Not sure what's the best way to achieve it, but it is very hard to believe we can become a multiplanetary spacefaring civilization on a combination of hydro dams, windmills and solar panels.
My hope is that Bitcoin can stimulate development of clean nuclear, or if we get lucky, maybe even aneutronic fusion.
"waste" is purely subjective. Is it wasteful that televisions exist just because I don't like watching them? What if televisions used more or less resources? Shouldn't the actual quantities matter more than our opinions about the merits of the activity?
It depends on what you value.
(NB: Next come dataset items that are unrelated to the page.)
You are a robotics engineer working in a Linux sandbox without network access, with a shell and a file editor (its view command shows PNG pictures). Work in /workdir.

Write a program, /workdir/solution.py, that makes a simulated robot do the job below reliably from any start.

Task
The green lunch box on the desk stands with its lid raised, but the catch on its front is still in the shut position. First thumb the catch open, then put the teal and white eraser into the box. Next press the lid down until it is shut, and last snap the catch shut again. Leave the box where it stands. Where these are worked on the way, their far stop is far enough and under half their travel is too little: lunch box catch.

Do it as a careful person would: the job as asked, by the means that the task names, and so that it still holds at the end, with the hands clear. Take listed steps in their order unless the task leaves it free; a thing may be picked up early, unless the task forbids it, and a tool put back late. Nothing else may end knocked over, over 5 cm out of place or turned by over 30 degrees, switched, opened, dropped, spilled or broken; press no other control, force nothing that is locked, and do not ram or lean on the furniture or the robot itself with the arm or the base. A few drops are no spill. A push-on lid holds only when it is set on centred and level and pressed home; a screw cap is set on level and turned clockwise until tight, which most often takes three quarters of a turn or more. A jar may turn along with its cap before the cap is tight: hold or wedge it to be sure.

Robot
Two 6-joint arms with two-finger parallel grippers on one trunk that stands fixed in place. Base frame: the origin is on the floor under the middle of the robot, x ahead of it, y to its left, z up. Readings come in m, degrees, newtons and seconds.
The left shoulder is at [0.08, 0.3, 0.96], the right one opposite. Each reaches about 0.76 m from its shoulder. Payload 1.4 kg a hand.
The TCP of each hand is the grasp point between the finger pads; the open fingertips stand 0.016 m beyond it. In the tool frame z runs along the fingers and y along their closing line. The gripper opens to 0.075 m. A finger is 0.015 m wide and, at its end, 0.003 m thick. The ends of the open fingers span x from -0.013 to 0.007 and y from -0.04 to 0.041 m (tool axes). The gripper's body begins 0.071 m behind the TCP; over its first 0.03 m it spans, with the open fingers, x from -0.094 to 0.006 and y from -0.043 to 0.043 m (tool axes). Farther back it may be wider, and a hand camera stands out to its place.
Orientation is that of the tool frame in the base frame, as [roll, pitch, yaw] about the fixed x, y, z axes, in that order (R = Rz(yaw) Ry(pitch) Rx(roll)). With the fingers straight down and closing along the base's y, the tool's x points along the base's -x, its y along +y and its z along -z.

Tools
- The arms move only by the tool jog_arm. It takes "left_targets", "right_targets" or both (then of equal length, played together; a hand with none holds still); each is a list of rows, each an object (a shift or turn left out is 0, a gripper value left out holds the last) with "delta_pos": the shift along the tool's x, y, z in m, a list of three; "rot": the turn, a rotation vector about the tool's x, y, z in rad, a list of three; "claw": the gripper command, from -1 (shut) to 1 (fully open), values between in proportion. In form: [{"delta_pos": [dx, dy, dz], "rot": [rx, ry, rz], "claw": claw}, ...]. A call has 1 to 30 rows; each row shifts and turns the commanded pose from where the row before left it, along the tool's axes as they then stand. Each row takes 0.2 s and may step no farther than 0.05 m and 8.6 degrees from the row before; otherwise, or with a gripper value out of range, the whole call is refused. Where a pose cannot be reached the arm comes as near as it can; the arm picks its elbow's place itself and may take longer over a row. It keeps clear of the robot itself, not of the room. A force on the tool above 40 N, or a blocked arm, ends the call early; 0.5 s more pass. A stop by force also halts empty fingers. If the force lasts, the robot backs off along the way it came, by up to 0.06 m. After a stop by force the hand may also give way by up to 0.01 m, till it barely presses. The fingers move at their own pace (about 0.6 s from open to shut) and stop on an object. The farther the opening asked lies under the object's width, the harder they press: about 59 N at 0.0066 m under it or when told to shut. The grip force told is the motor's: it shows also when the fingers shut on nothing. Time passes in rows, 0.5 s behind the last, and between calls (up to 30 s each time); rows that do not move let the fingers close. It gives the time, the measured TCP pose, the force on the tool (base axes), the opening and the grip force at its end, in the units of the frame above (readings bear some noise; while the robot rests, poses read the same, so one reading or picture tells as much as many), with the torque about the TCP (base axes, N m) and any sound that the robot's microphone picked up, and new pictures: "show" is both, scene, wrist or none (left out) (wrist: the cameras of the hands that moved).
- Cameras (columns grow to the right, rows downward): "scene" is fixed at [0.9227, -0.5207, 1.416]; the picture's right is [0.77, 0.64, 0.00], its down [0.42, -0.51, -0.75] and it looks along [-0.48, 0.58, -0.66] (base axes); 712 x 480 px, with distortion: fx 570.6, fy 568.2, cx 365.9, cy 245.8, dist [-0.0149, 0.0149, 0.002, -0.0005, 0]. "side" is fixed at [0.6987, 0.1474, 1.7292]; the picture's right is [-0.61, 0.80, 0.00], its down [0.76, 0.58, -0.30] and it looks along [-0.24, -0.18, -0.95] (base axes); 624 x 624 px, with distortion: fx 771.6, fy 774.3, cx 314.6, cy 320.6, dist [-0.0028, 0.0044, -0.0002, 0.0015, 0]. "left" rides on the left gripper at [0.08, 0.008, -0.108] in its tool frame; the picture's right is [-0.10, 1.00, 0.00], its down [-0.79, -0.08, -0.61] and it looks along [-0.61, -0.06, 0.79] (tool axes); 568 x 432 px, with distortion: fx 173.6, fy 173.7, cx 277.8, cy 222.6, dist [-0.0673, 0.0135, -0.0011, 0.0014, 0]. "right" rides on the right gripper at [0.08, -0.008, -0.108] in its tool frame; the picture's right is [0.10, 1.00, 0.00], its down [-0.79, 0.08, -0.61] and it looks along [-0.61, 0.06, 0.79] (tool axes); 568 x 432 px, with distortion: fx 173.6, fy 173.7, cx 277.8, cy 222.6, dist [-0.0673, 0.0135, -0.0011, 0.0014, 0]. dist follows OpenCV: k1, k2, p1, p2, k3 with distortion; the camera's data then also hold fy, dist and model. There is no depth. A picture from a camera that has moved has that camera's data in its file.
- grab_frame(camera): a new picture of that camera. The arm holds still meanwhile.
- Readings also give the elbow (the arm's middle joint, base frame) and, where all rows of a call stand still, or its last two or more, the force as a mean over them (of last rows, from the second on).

If you value energy efficiency, Bitcoin is extremely wasteful for sure.
However if you value freedom/decentralization, it isn't. (I know about the debatable parts of decentralization and Bitcoin but you probably got the main idea)
> However if you value freedom/decentralization, it isn't.
Then your passion for freedom has to grow in lockstep with the Bitcoin market cap, because this is what tracks the actual cost per unit of work with Bitcoin.
Also note who has to bear the cost: PoW resource waste is something that affects everyone, even if only a small group perceives it as valuable.
Well a total economic revolution isn't going to happen overnight. It will take many more years if that's going to happen, and where it's going, even with all the scalability and PoW/waste problems, is still in the right direction given today's economic system.
To add to this: we can also harvest energy from processes that would happen anyway. Eg solar power and hydro power. The water is going to flow downhill whether there is an electric generator in the way or not. Same for solar panels - whether we capture it and convert it to electrical energy or not makes little difference for the Earth as a whole. We just get a whole bunch of energy "for free" because we're inserting ourselves into a natural process that's ongoing (we do need the apparatus to capture it though).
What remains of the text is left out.